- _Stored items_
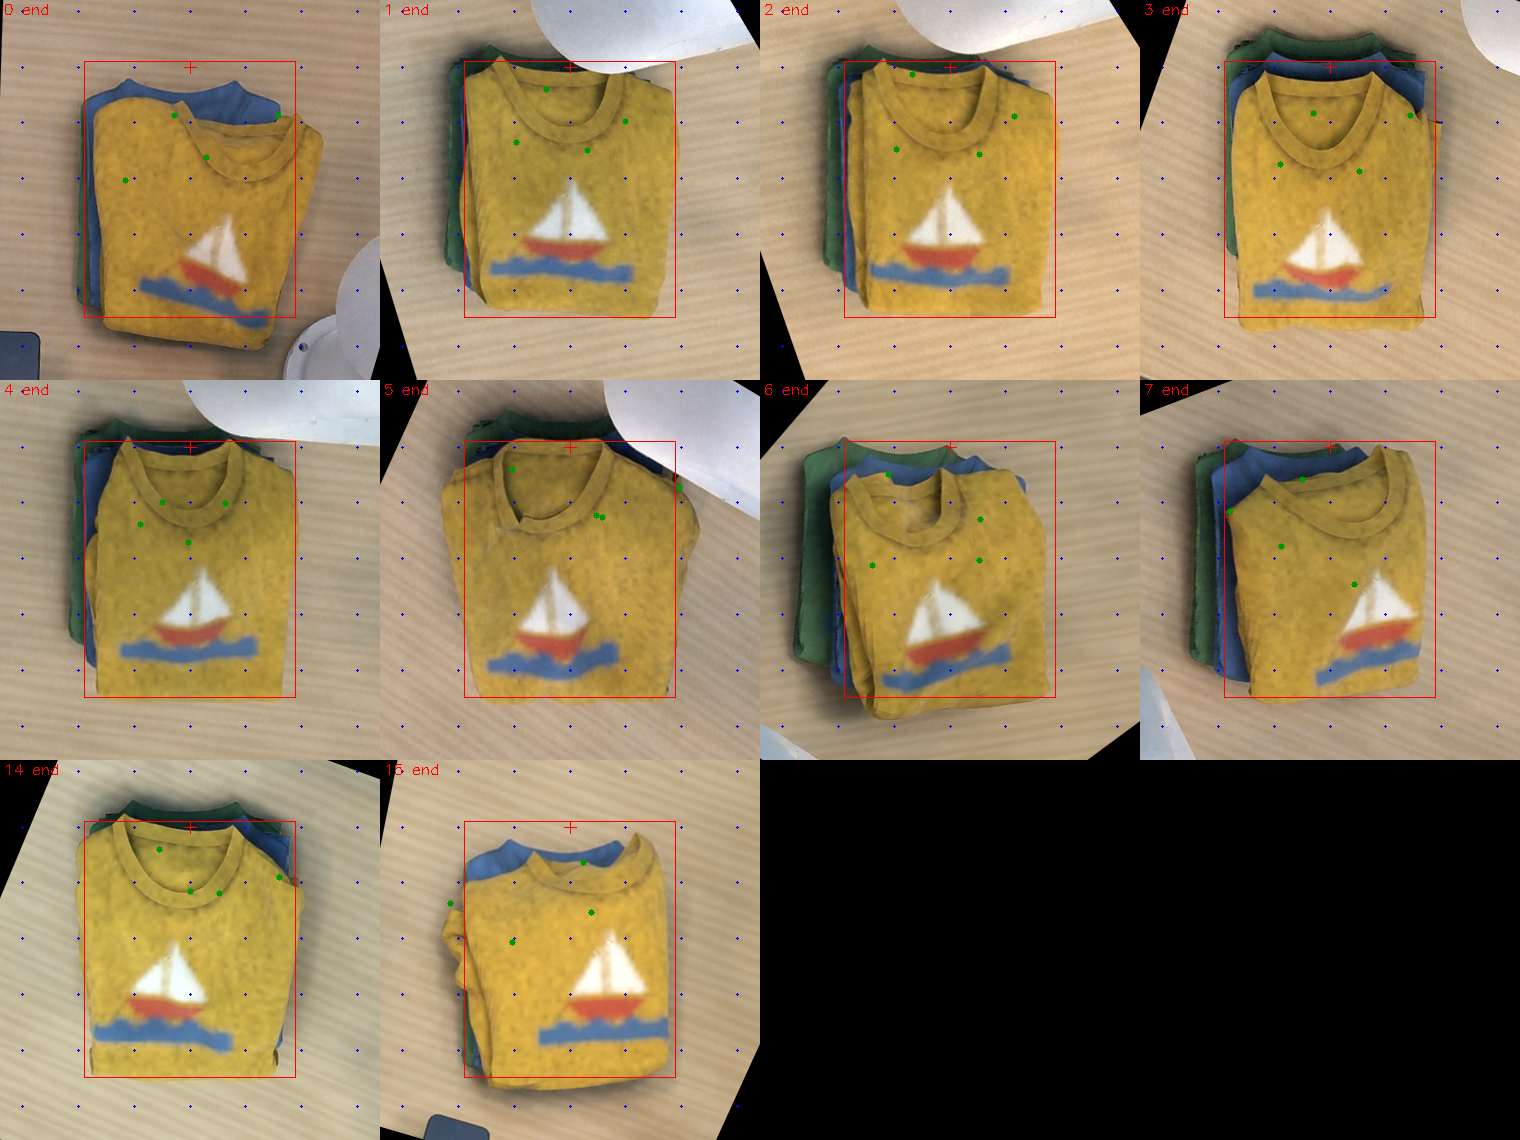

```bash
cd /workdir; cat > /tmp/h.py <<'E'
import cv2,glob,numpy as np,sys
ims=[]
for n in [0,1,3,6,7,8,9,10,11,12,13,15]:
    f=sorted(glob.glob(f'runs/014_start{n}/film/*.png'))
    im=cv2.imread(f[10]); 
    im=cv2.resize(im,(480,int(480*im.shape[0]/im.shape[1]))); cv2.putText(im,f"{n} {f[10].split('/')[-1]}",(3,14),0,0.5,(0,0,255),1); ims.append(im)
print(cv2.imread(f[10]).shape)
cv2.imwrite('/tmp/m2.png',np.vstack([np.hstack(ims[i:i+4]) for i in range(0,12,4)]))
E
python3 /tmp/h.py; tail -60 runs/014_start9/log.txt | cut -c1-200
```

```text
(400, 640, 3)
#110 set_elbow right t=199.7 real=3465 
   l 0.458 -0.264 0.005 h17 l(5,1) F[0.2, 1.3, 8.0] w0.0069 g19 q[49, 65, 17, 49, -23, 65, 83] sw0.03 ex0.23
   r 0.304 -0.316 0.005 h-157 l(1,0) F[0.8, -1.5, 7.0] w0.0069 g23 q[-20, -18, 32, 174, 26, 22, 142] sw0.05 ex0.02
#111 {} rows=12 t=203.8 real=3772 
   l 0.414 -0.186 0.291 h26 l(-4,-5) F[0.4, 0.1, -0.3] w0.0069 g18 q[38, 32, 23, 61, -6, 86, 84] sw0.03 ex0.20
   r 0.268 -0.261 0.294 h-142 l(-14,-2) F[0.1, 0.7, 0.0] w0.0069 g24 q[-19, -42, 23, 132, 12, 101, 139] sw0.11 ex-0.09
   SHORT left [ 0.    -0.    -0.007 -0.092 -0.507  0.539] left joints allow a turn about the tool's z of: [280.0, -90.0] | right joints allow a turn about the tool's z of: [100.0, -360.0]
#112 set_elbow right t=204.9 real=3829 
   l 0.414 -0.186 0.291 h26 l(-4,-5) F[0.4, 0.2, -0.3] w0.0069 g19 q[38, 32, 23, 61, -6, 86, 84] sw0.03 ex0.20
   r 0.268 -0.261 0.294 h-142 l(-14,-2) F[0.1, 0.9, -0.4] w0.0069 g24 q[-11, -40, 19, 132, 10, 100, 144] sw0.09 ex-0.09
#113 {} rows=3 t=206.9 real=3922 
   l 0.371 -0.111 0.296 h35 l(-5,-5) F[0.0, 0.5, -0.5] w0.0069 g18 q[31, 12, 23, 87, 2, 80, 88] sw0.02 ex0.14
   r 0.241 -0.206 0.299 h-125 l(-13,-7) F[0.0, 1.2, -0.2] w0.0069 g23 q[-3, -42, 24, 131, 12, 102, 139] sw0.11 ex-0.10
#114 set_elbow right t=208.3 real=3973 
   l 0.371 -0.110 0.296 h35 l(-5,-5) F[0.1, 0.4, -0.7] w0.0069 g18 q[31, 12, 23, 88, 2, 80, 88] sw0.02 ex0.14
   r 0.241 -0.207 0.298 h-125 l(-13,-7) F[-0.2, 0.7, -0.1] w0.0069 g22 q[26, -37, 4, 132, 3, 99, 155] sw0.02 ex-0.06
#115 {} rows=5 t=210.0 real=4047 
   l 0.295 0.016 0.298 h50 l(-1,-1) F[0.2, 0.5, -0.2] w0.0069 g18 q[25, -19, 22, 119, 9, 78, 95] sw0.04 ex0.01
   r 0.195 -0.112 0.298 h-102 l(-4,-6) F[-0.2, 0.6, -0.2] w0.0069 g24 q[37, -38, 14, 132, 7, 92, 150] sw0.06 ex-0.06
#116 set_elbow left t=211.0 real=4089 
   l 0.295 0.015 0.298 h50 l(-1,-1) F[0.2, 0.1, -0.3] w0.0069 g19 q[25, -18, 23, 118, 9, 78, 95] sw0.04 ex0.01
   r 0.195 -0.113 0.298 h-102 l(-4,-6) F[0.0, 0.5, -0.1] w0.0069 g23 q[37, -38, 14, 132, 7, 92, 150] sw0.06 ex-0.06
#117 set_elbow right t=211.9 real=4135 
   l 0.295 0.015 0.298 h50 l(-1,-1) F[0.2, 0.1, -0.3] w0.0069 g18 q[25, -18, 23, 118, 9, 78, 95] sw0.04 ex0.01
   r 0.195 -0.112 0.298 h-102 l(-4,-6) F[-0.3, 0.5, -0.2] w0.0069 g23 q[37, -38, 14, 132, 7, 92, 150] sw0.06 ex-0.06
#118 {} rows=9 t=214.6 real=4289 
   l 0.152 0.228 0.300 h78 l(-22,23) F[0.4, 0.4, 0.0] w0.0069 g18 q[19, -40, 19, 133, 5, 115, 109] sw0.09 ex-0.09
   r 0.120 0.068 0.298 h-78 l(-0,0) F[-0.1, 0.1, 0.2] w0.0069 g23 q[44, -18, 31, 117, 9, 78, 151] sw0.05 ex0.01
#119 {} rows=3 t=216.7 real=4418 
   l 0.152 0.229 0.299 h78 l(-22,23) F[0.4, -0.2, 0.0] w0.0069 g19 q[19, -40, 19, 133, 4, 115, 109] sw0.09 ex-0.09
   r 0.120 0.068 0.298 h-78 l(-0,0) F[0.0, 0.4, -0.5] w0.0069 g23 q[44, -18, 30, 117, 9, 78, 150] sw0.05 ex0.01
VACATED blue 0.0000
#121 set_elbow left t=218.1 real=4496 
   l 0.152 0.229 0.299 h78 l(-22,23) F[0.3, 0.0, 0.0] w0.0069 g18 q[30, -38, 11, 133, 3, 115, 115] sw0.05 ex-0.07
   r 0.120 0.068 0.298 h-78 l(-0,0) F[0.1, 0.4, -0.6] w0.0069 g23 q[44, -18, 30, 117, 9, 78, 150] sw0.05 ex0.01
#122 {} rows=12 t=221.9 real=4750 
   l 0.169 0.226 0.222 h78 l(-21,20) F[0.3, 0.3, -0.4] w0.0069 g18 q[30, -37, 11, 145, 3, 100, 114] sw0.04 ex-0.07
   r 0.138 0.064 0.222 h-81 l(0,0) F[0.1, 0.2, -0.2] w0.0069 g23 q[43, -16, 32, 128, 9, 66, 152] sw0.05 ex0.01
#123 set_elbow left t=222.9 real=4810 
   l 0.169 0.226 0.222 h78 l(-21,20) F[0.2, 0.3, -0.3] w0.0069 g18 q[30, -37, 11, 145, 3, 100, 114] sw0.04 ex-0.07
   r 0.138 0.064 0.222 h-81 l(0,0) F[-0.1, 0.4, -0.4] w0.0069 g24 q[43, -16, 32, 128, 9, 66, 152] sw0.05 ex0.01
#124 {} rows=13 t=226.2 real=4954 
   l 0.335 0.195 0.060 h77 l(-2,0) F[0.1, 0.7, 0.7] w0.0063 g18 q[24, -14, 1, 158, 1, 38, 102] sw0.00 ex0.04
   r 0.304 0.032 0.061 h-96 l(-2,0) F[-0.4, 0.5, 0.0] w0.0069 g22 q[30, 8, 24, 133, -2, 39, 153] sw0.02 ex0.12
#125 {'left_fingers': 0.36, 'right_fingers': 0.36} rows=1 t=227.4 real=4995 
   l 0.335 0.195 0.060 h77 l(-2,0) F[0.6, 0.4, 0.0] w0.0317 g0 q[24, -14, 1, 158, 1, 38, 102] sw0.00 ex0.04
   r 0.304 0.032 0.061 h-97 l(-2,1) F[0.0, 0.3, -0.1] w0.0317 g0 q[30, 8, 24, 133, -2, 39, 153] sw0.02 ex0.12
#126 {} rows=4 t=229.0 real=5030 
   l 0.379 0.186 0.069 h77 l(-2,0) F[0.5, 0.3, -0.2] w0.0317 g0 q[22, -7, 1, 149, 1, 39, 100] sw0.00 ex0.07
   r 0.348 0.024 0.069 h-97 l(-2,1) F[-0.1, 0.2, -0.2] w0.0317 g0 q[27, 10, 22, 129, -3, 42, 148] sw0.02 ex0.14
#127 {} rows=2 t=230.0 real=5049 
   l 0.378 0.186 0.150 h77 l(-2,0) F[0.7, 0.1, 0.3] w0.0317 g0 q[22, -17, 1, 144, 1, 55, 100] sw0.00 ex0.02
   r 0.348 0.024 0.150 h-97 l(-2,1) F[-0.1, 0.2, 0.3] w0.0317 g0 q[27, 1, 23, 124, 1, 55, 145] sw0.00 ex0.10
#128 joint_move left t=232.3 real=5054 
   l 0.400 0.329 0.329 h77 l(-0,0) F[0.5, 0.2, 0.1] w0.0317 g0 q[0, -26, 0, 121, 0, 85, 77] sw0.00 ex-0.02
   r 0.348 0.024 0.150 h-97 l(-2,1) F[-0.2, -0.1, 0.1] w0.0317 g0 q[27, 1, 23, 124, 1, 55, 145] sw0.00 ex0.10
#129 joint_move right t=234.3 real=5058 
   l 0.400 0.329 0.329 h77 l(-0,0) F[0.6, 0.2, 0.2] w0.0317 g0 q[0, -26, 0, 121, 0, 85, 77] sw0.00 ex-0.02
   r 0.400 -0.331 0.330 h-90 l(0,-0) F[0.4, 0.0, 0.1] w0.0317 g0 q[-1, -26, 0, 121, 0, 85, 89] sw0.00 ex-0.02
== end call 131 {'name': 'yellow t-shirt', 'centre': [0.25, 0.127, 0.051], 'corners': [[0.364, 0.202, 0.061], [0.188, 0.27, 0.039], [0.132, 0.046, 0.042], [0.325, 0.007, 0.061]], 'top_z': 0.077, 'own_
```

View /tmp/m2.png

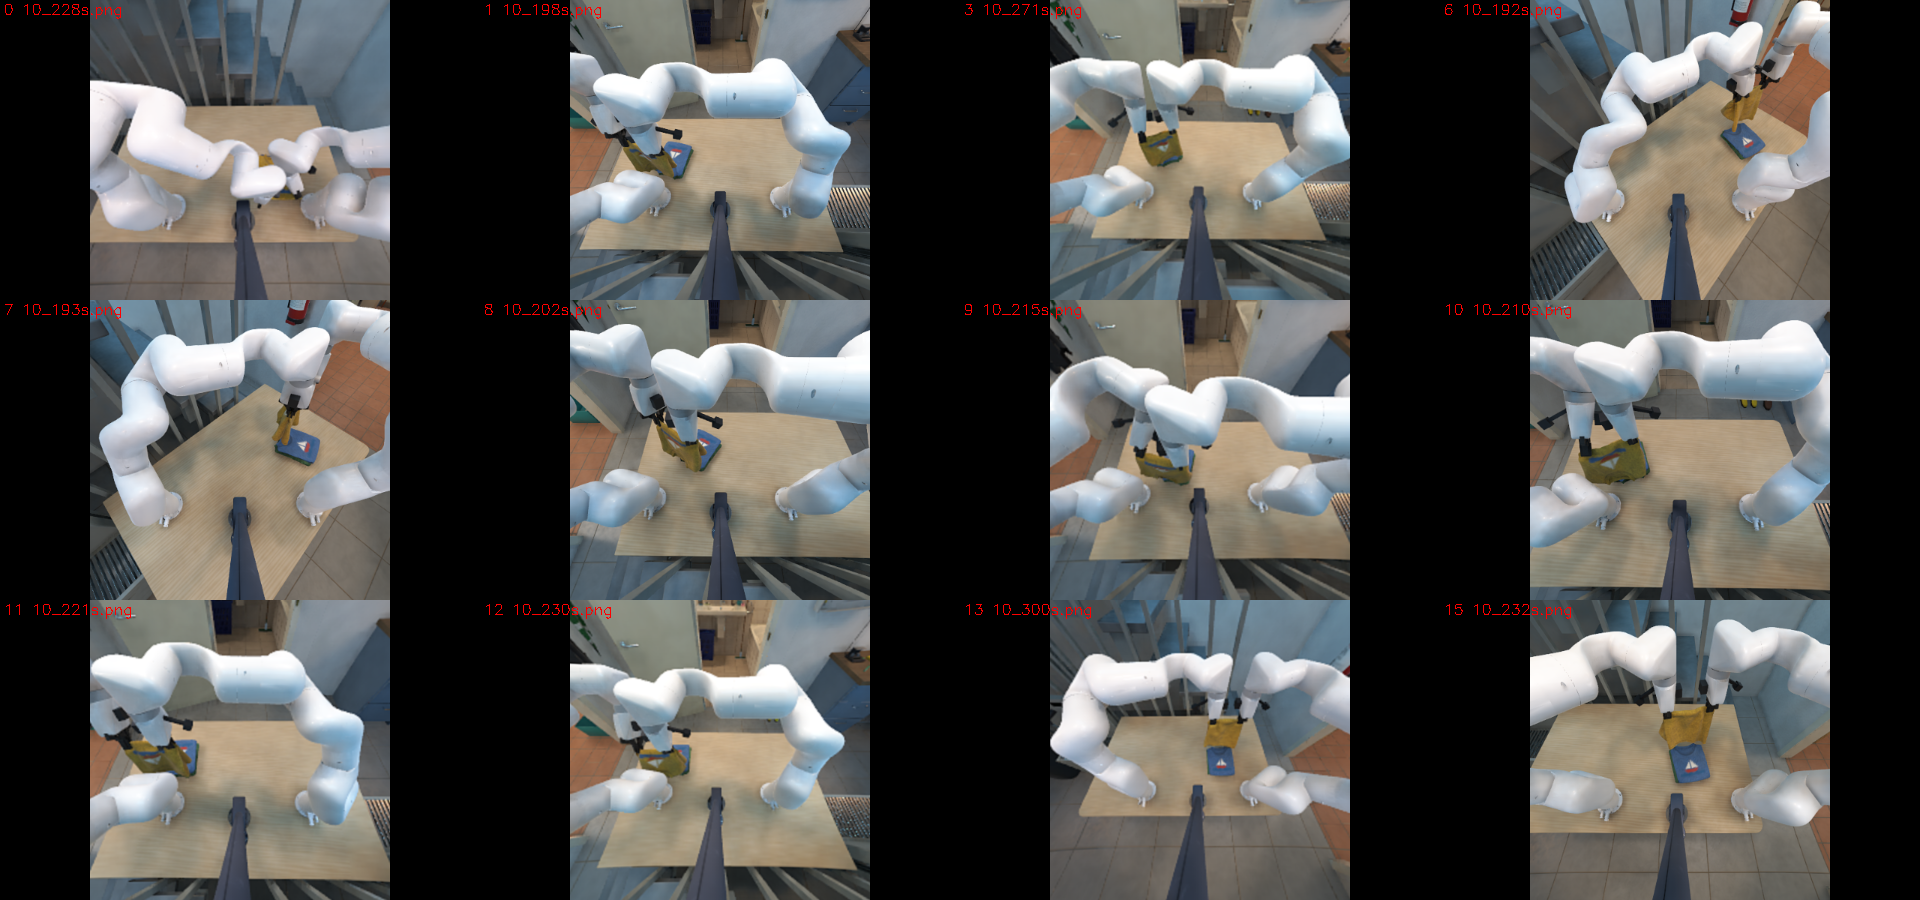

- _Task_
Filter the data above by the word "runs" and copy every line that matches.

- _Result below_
    f=sorted(glob.glob(f'runs/014_start{n}/film/*.png'))
python3 /tmp/h.py; tail -60 runs/014_start9/log.txt | cut -c1-200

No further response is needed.